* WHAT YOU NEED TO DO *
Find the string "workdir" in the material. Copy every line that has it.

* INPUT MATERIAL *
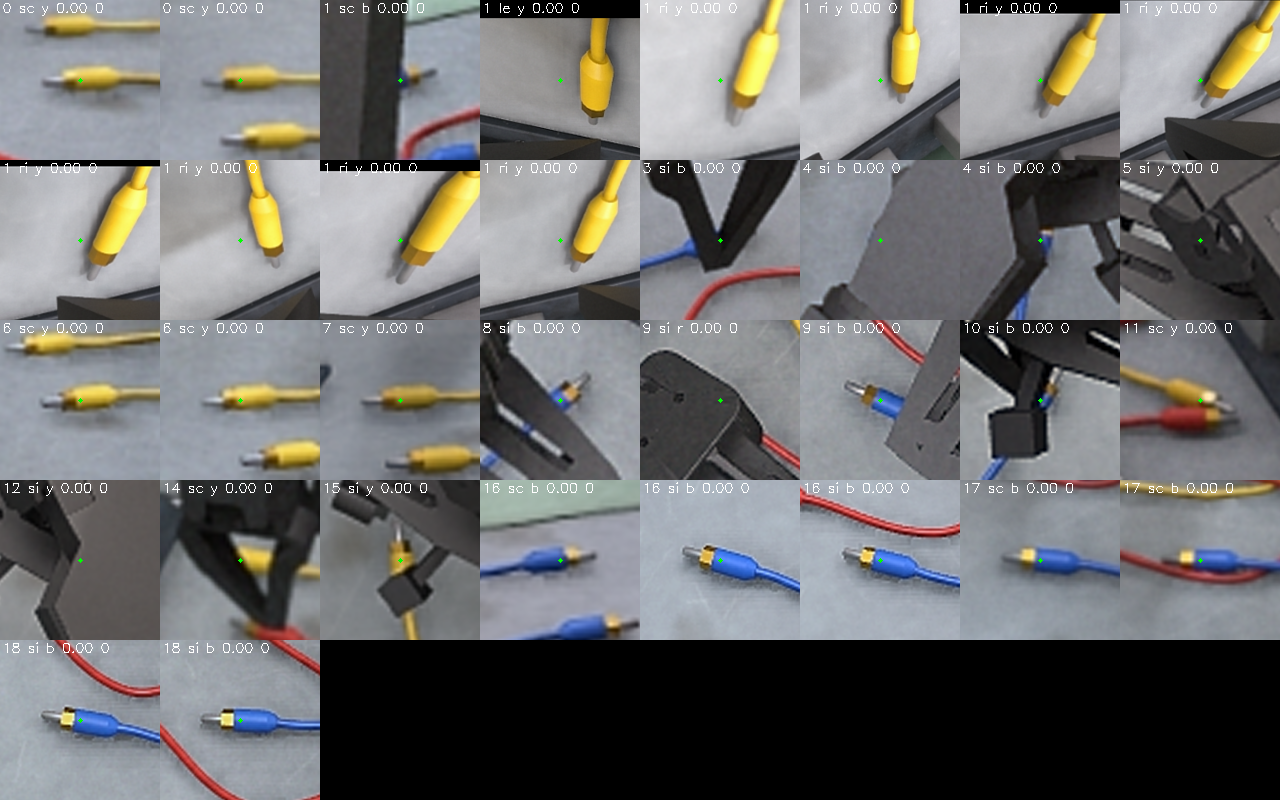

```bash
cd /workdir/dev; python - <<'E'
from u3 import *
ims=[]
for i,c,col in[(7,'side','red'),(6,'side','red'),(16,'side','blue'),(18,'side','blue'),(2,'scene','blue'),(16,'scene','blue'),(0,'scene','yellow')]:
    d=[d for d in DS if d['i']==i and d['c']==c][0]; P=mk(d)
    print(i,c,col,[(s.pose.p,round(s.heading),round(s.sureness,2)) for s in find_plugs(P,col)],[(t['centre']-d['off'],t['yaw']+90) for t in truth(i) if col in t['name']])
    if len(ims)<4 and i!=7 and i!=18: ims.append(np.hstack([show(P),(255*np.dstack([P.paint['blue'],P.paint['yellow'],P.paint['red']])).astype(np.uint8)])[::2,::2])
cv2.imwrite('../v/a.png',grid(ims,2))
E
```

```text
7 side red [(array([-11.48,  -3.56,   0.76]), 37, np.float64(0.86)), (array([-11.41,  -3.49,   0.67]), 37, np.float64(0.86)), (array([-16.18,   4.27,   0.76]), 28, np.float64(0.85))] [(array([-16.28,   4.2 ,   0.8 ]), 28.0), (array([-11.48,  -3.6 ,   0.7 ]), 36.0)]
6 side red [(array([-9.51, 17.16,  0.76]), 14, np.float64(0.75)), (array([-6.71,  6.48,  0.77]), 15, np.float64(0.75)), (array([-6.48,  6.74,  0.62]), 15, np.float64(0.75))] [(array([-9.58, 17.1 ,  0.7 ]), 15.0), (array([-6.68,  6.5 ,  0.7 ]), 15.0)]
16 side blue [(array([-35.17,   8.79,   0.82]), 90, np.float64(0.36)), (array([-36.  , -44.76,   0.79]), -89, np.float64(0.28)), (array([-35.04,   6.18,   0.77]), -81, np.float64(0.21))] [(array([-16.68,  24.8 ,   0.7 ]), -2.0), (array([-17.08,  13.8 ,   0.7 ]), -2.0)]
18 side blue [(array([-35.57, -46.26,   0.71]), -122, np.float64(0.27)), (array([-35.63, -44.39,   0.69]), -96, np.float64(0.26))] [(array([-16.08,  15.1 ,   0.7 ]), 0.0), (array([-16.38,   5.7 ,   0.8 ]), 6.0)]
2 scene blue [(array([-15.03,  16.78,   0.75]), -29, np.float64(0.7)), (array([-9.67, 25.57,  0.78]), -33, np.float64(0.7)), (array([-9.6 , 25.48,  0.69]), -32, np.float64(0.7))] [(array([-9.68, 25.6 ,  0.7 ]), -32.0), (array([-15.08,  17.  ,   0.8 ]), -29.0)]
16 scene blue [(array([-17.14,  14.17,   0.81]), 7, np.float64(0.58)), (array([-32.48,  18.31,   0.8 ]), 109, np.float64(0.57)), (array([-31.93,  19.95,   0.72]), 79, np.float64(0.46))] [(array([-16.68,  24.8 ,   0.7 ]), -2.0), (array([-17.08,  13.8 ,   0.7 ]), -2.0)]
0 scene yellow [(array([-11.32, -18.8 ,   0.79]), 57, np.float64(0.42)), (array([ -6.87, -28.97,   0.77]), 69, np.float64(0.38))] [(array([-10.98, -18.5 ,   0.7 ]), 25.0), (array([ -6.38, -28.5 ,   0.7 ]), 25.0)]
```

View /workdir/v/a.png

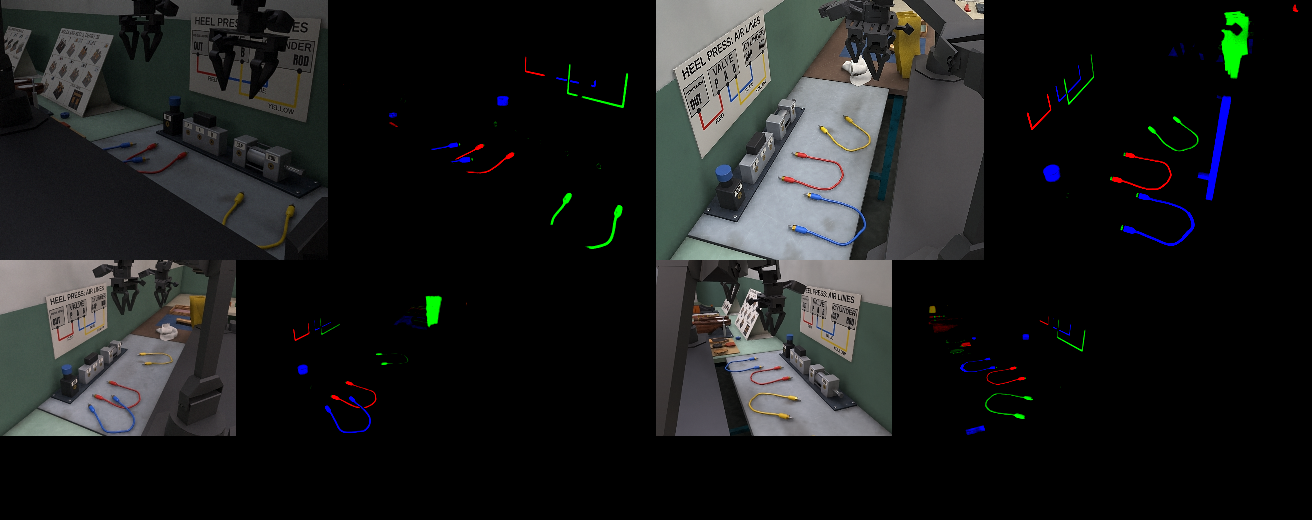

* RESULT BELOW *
cd /workdir/dev; python - <<'E'
View /workdir/v/a.png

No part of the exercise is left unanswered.